Личность и Абсолют - Лосев Алексей Федорович (книги хорошем качестве бесплатно без регистрации .txt) 📗
Ни на минуту мы не должны забывать различия точки зрения рефлексии и точки зрения переживания. Пережйвая драму в театре, мы, как сказано, не нуждаемся в том, чтобы говорить о таких «смыслах» и «сущностях», которые находятся в запредельной дали и которым нет места в эмпирической действительности. В том, что мы называем объективным смыслом, эта «сущность» пребывает во всей конкретности; и «мышление» с этой точки зрения есть только существование объективного смысла во времени. Но когда мы покидаем точку зрения переживания, то вопрос существенно меняется, и нам приходится уже говорить об «идеальном бытии», недоступном для «эмпирической конкретности». Вместе с этой рефлексией возникает и вообще все то, чем занимается традиционная психология, — все «представления», «понятия», «суждения» и пр. и пр. —словом, все те структурные формы сознания, которые можно назвать так в отличие от тех его «форм», какие констатируются в моменты нераздельности объективного смысла. С нашей точки зрения, таким образом, «представление», «образ», «идея», «понятие» не есть что–либо изначально данное; это есть результат нашей рефлексии над объективным смыслом, это есть абстракция и известная квалификация.

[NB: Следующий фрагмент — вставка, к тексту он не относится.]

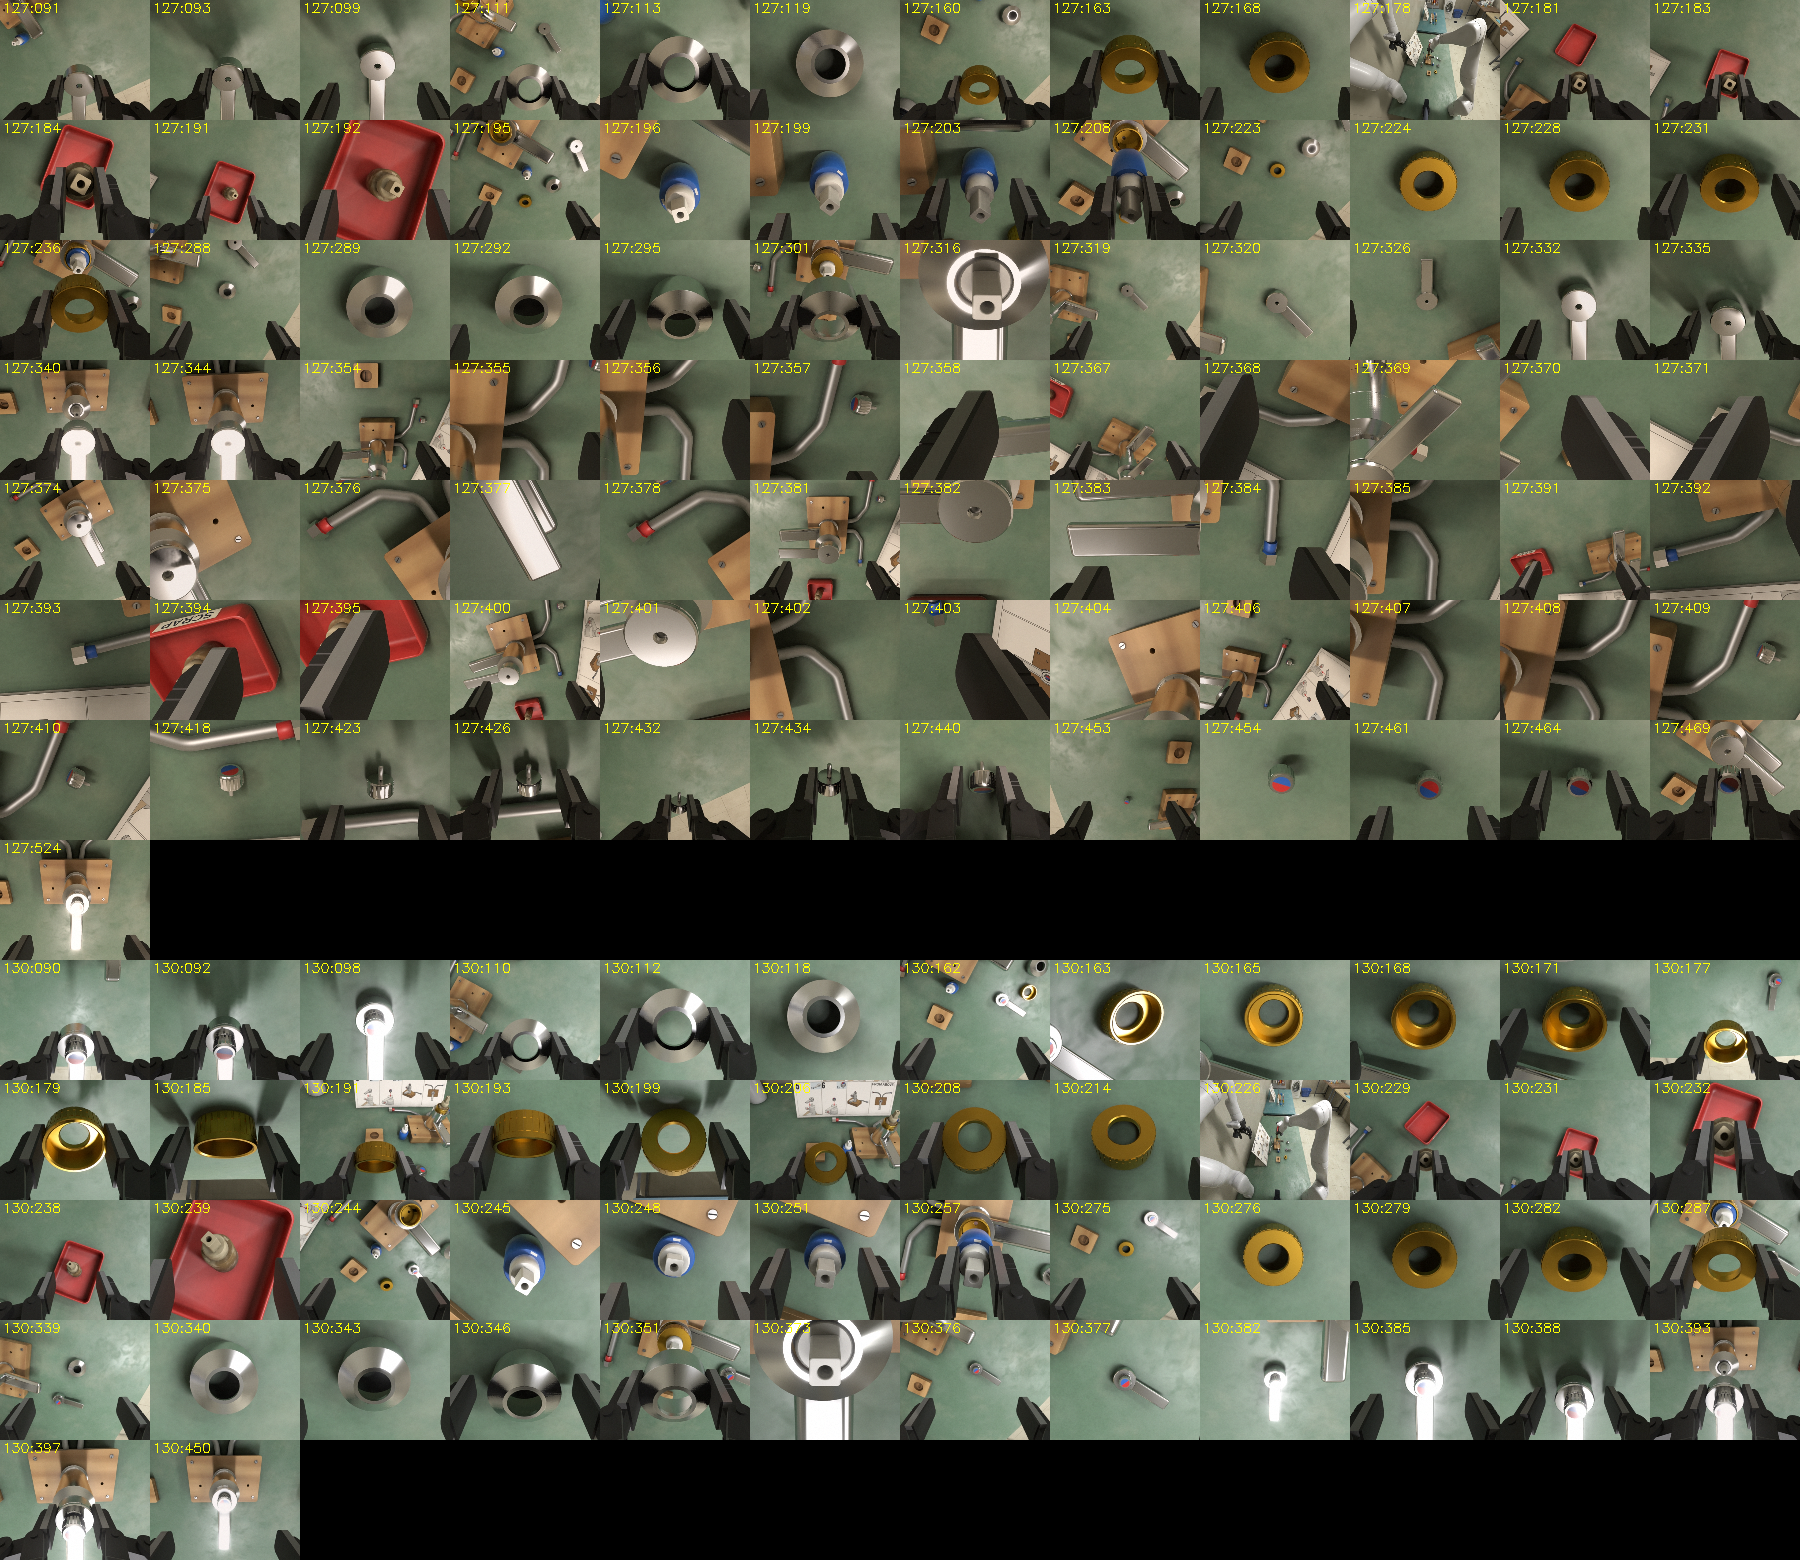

Отсюда начинается то, что мы обыкновенно называем психологией. Как видно, в логическом отношении психология никоим образом не может считаться наукой беспредпосыльной. Фактически, конечно, каждая наука, сколько бы она ни зависела от другой науки, всегда развивается некоторое время отдельно и самостоятельно. Равным образом и сознавая всю зависимость психологии от установления каких–нибудь фактов заранее, мы можем собирать материал, представляющийся, очевидно, нужным для психологии, без учета этой зависимости психологии. Однако, если мы желаем потрудиться для построения психологии как системы, как науки, мы обязаны точно знать ее зависимость и независимость от чего бы то ни было, и если знаем о какой–нибудь зависимости, то должны ее использовать, а прежде всего—точно формулировать. Намечая исходные точки зрения, служащие, по нашему убеждению, тем непосредственно данным, без чего невозможна научная психология, мы утверждаем, что всякая психология, понимаемая в смысле науки, исходя из понятия объективного смысла, должна мыслить свой предмет, т. е. «представления», «образы», «понятия» и пр. как абстракцию. Опираясь на понятие объективного смысла, который считается нами первично и непосредственно данным, мы утверждаем, что образ есть только тогда образ, когда мы мыслим его как образ; что понятие есть только тогда понятие, когда мы формулируем его в качестве такового; что мышление есть только тогда мышление, когда оно осознается. Поэтому психология мышления содержит в себе две основные части: 1) описание объективных смыслов и 2) рефлексию над этими объективными смыслами. Впрочем, мы не настаиваем на терминах; если то, что мы сейчас назвали первой основной частью психологии, сочтут за гносеологию, или онтологию, или вообще за метафизику, то терминологические соображения не помешают сути дела и с ними мы, может быть, и согласимся. Важно то, что описание объективных смыслов Скак оно совершается—это другой вопрос; мы говорим о проблемах) должно предшествовать тому, что претендует на название «психология мышления». К таким выводам заставляет прийти то понятие объективного смысла, от которого надо считать зависимой психологию как науку.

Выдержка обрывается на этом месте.